Впрочем, не исключено, что Лев Толстой терпел все эти неудобства по другой причине. Дело в том, что он обычно выбирал легкие, даже легкомысленные представления. Вроде того, о котором обмолвился в воспоминаниях Владислав Ходасевич: «Мне было лет восемь, я лежал в оспе и слушал в полубреду разговоры о том, что в Охотничьем клубе, куда однажды возили меня на елку, какой-то Станиславский играет пьесу „Потонувший колокол“ – и там есть русалка Раутенделейн и ее муж, Водяной, который все высовывается из озера, по-лягушачьи квакает „брекекекекс“ и кричит: „Раутенделейн, пора домой!“ – и ныряет обратно, а по скалам скачет бес, который закуривает папиросу, чиркая спичкою о свое копыто».

Разве мог властитель дум, которым был в те времена Лев Николаевич, публично посещать столь несерьезные по форме спектакли? А потом в Ясной Поляне рассуждать перед очередными ходоками о непротивлении насилию, о вреде праздности и прочих замечательных вещах? Нет, «брекекекс» – даже в сверхсерьезной пьесе Гауптмана – был бы нешуточным ударом по толстовской репутации.
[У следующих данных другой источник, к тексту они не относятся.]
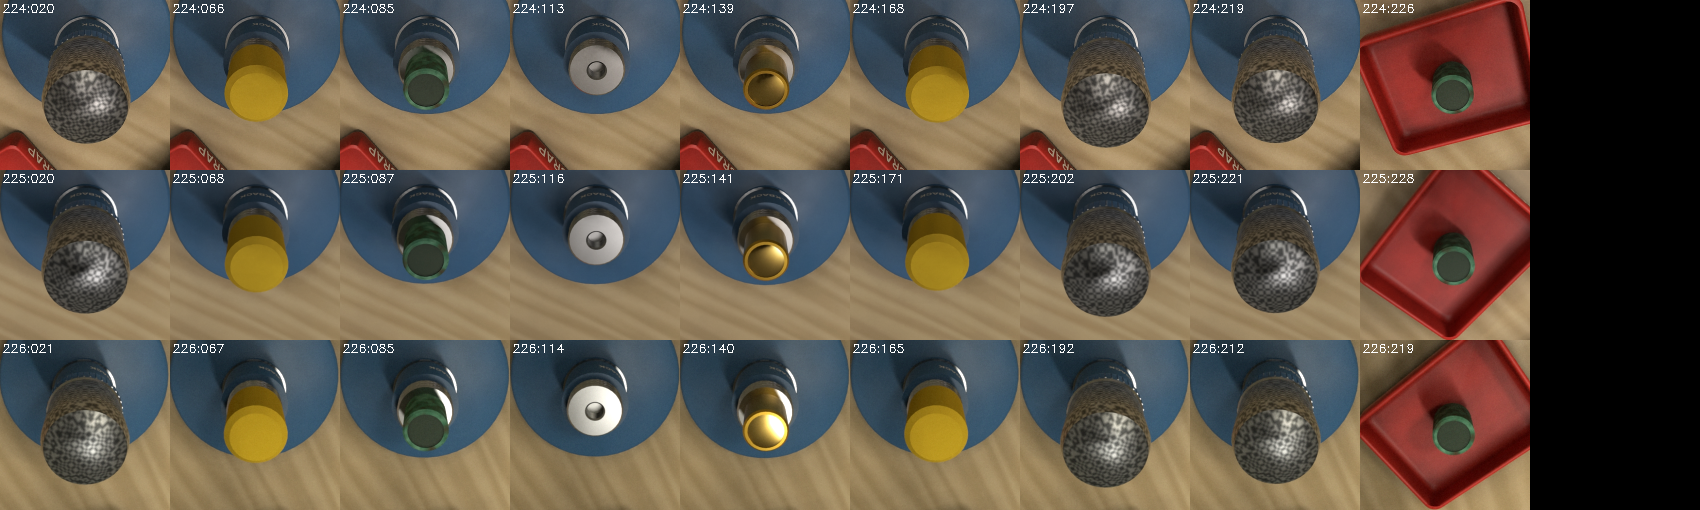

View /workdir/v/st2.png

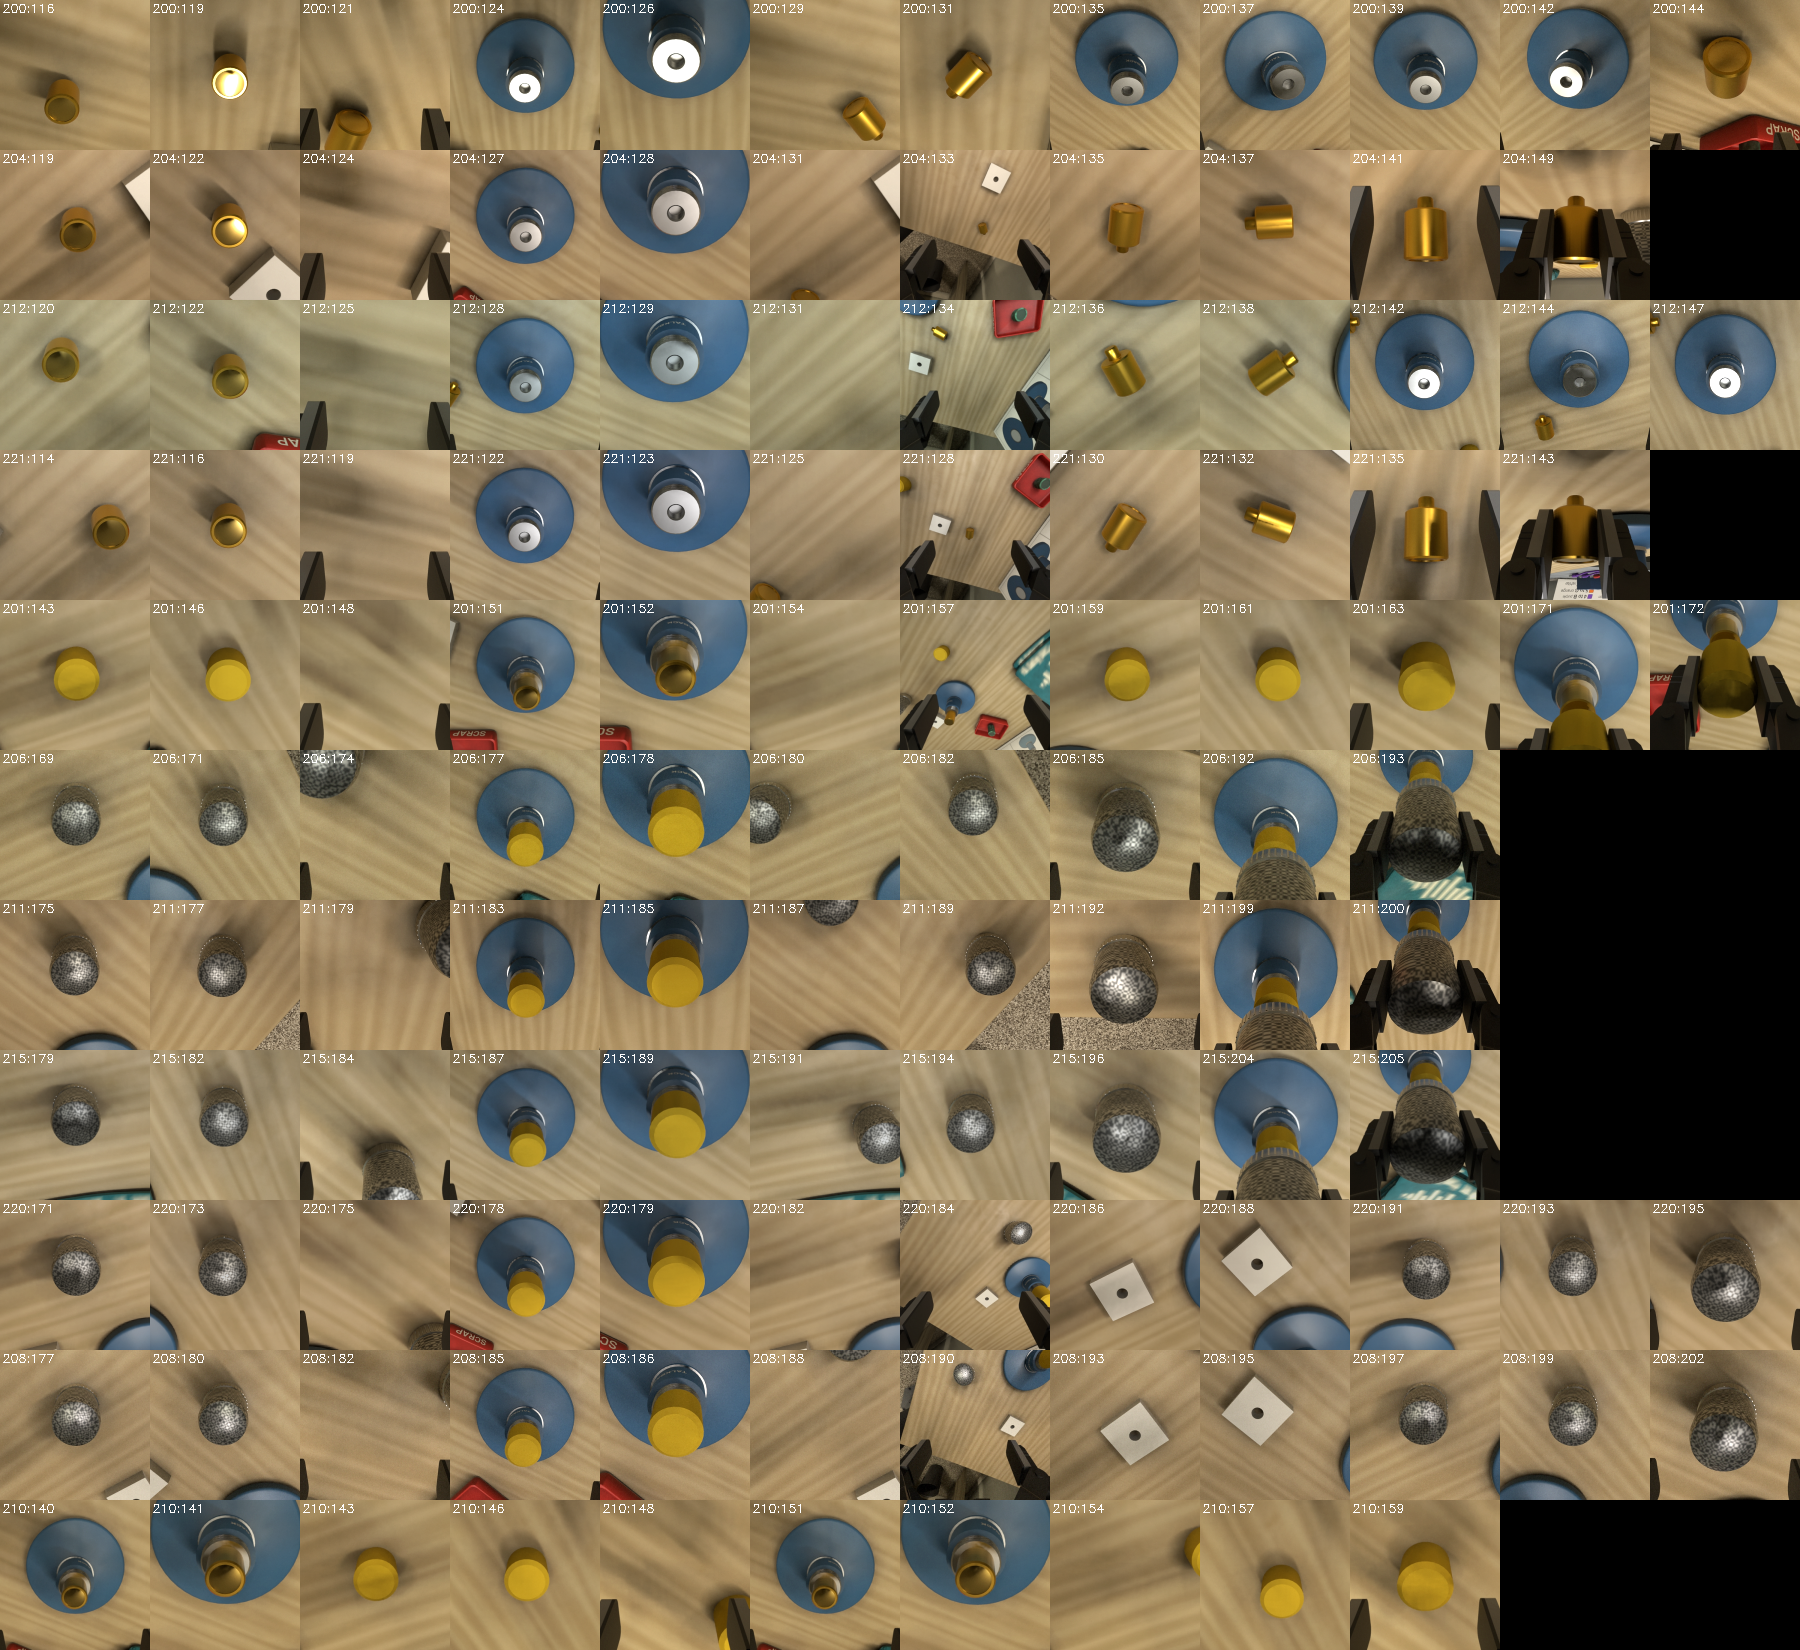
Но помимо театральных развлечений в клубе процветала и азартная игра. Тот же Владимир Гиляровский вспоминал: «В одной из… комнат стояло четыре круглых стола, где за каждый садилось по двенадцати человек. Тут были столы „рублевые“ и „золотые“, а рядом, в такой же комнате, стоял длинный, покрытый зеленым сукном стол для баккара и два круглых „сторублевых“ стола для „железки“, где меньше ста рублей ставка не принималась. Здесь игра начиналась не раньше двух часов ночи, и бывали случаи, что игроки засиживались в этой комнате вплоть до открытия клуба на другой день, в семь часов вечера, и, отдохнув тут же на мягких диванах, снова продолжали игру».

А в двадцатом веке в клубе начали состязаться шахматисты. В частности, в 1914 году здесь состоялась показательная партия между Алехиным и Ласкером. Один из очевидцев вспоминал: «Барьеров вокруг игравших не было, но публика не подходила близко к столику и держалась дисциплинированно. Демонстрационных досок тогда тоже не было, и многие держали в руках карманные шахматы. Ходы передавались в публике шепотом, из уст в уста. Но когда Алехин пожертвовал слона, зал зашумел и замолк под взглядами Алехина.

Сравнивая партнеров, можно было сказать: лед и пламень. Пожилой Ласкер с вечной сигарой, хладнокровный и выдержанный, был полной противоположностью своему юному противнику, беспрерывно вертевшему клок волос и нередко вскакивавшему после сделанного хода. Нам не нужен был комментатор: на его выразительном лице отражались все душевные переживания. Он был в хорошем настроении, и зрители были уверены в том, что его позиция хороша. После окончания партии быстро замелькали над доской тонкие руки Алехина, показывавшего бесчисленные варианты».

То есть шахматные страсти были посильнее карточных.


* * *

После революции здесь разместили Музей Красной армии и флота и военную же академию. Сам Ленин заезжал сюда, чтобы выступить перед курсантами. В 1930 году усадебные флигели были разрушены, а само здание усадьбы загорожено новым корпусом – серым и некрасивым. А в 1937 году путеводитель по Москве радостно сообщил: «По правой стороне улицы, в заново перестроенном д. №6 находится одна из лучших больниц – Кремлевская».

Нашли чем удивить. Ясное дело, не худшая.